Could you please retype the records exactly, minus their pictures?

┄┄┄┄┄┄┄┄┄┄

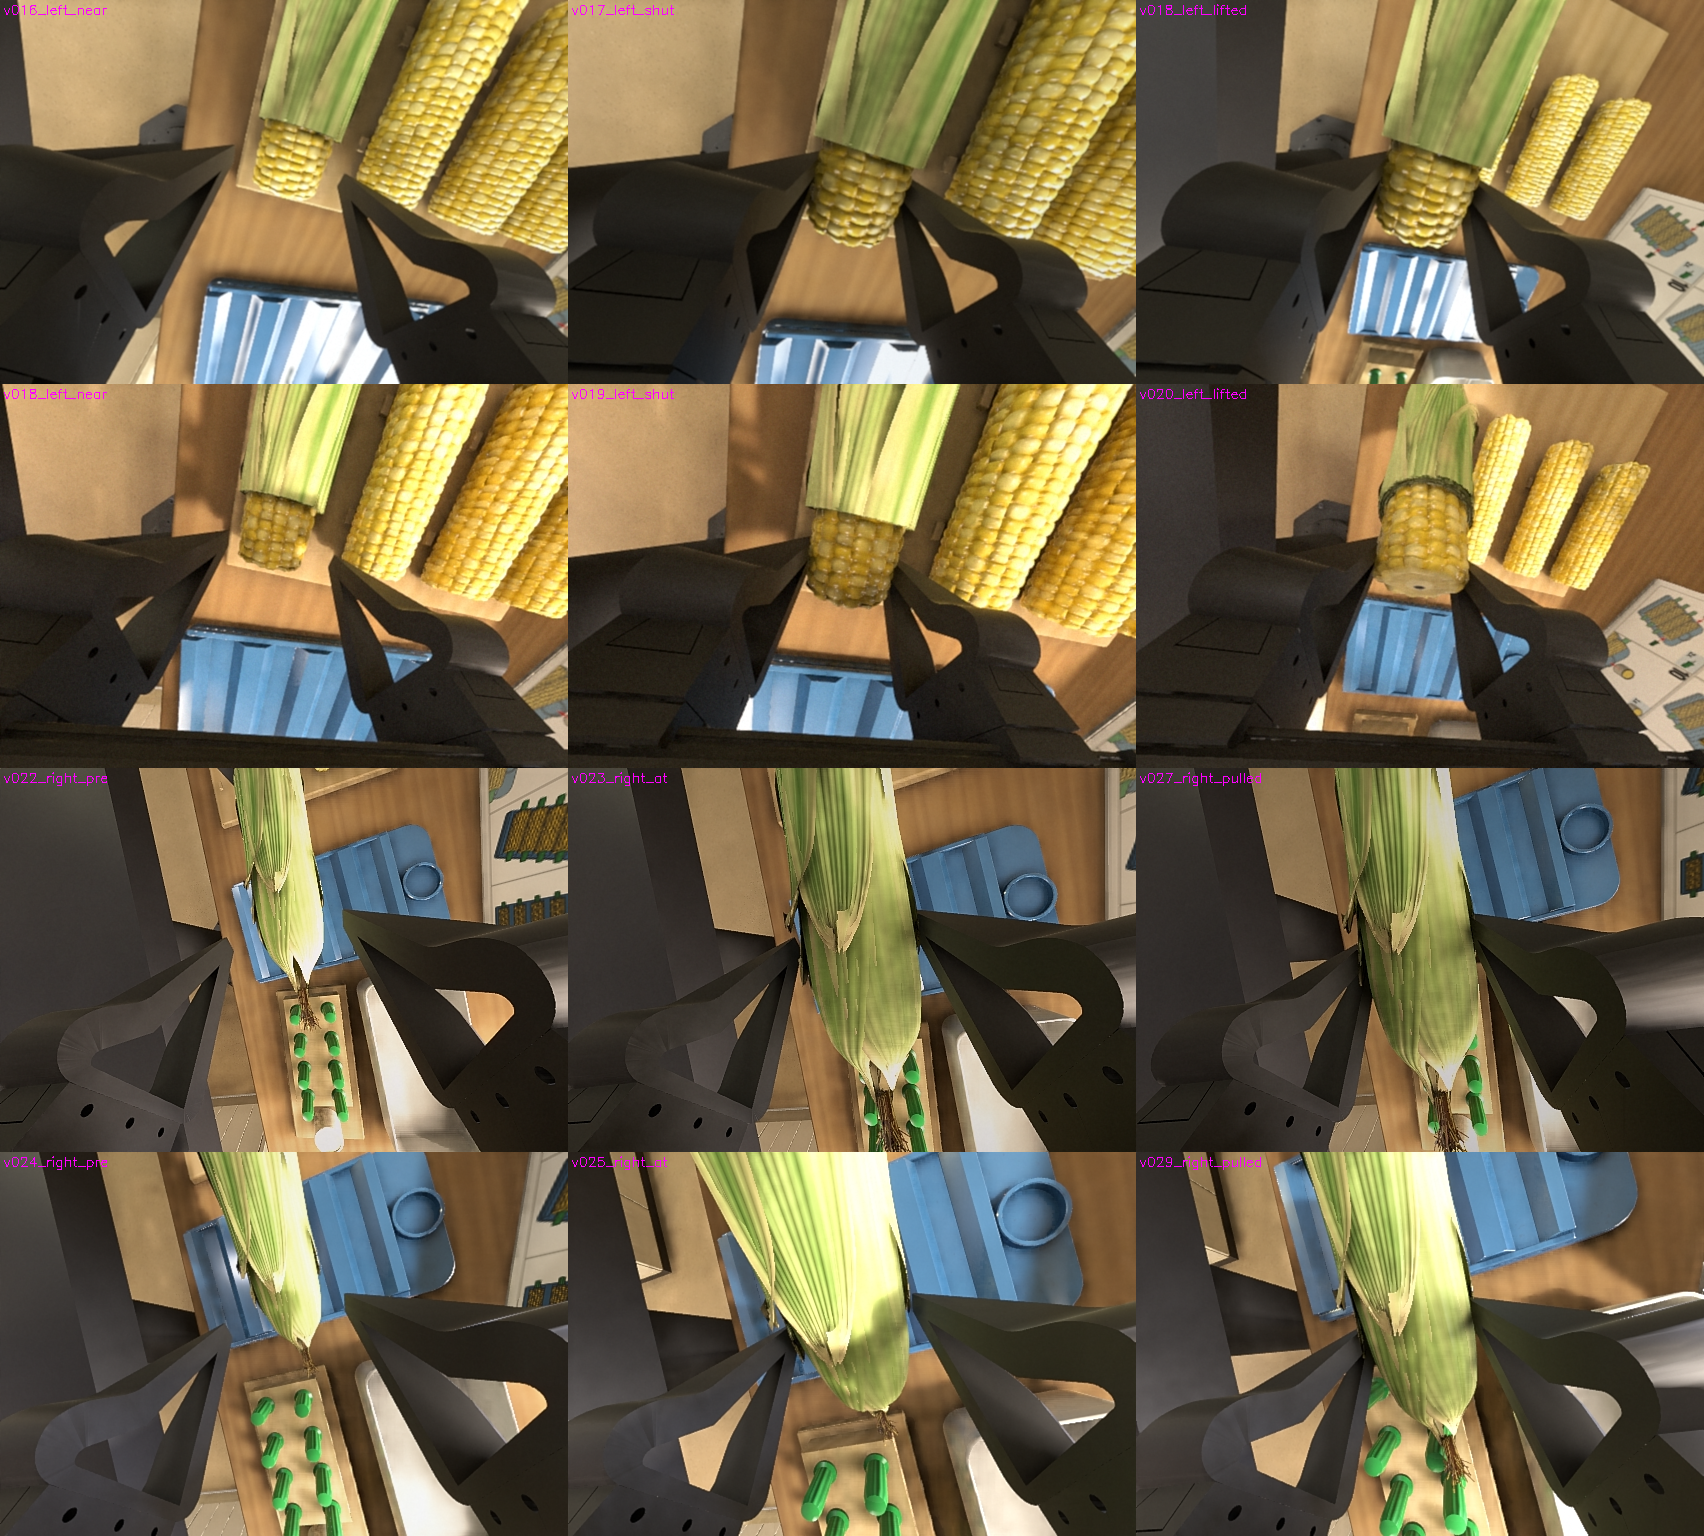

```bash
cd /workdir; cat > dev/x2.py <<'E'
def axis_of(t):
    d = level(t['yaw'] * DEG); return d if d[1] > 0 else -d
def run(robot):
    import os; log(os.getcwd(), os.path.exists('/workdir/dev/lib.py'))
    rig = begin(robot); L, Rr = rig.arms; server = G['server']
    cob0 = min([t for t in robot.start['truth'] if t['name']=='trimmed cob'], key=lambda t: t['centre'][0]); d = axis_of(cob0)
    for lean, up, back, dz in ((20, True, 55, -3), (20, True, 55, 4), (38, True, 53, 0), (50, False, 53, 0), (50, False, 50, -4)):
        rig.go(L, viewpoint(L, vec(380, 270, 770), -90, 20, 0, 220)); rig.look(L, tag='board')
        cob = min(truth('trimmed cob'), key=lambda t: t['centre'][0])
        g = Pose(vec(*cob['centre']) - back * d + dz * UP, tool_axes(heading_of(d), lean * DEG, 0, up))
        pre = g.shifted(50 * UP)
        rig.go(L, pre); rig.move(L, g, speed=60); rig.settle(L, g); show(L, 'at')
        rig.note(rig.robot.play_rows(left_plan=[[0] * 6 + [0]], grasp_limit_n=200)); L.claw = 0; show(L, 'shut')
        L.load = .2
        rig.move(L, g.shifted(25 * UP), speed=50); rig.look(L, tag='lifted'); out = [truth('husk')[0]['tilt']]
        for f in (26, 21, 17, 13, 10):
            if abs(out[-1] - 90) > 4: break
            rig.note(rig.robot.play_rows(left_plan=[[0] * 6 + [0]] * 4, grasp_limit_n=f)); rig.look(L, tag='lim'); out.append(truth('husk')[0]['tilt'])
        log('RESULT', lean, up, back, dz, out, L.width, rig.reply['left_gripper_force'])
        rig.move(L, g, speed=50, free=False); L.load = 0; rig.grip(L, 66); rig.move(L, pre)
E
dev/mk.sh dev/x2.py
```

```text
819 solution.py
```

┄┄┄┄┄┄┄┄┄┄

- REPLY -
```bash
cd /workdir; cat > dev/x2.py <<'E'
def axis_of(t):
    d = level(t['yaw'] * DEG); return d if d[1] > 0 else -d
def run(robot):
    import os; log(os.getcwd(), os.path.exists('/workdir/dev/lib.py'))
    rig = begin(robot); L, Rr = rig.arms; server = G['server']
    cob0 = min([t for t in robot.start['truth'] if t['name']=='trimmed cob'], key=lambda t: t['centre'][0]); d = axis_of(cob0)
    for lean, up, back, dz in ((20, True, 55, -3), (20, True, 55, 4), (38, True, 53, 0), (50, False, 53, 0), (50, False, 50, -4)):
        rig.go(L, viewpoint(L, vec(380, 270, 770), -90, 20, 0, 220)); rig.look(L, tag='board')
        cob = min(truth('trimmed cob'), key=lambda t: t['centre'][0])
        g = Pose(vec(*cob['centre']) - back * d + dz * UP, tool_axes(heading_of(d), lean * DEG, 0, up))
        pre = g.shifted(50 * UP)
        rig.go(L, pre); rig.move(L, g, speed=60); rig.settle(L, g); show(L, 'at')
        rig.note(rig.robot.play_rows(left_plan=[[0] * 6 + [0]], grasp_limit_n=200)); L.claw = 0; show(L, 'shut')
        L.load = .2
        rig.move(L, g.shifted(25 * UP), speed=50); rig.look(L, tag='lifted'); out = [truth('husk')[0]['tilt']]
        for f in (26, 21, 17, 13, 10):
            if abs(out[-1] - 90) > 4: break
            rig.note(rig.robot.play_rows(left_plan=[[0] * 6 + [0]] * 4, grasp_limit_n=f)); rig.look(L, tag='lim'); out.append(truth('husk')[0]['tilt'])
        log('RESULT', lean, up, back, dz, out, L.width, rig.reply['left_gripper_force'])
        rig.move(L, g, speed=50, free=False); L.load = 0; rig.grip(L, 66); rig.move(L, pre)
E
dev/mk.sh dev/x2.py
```

```text
819 solution.py
```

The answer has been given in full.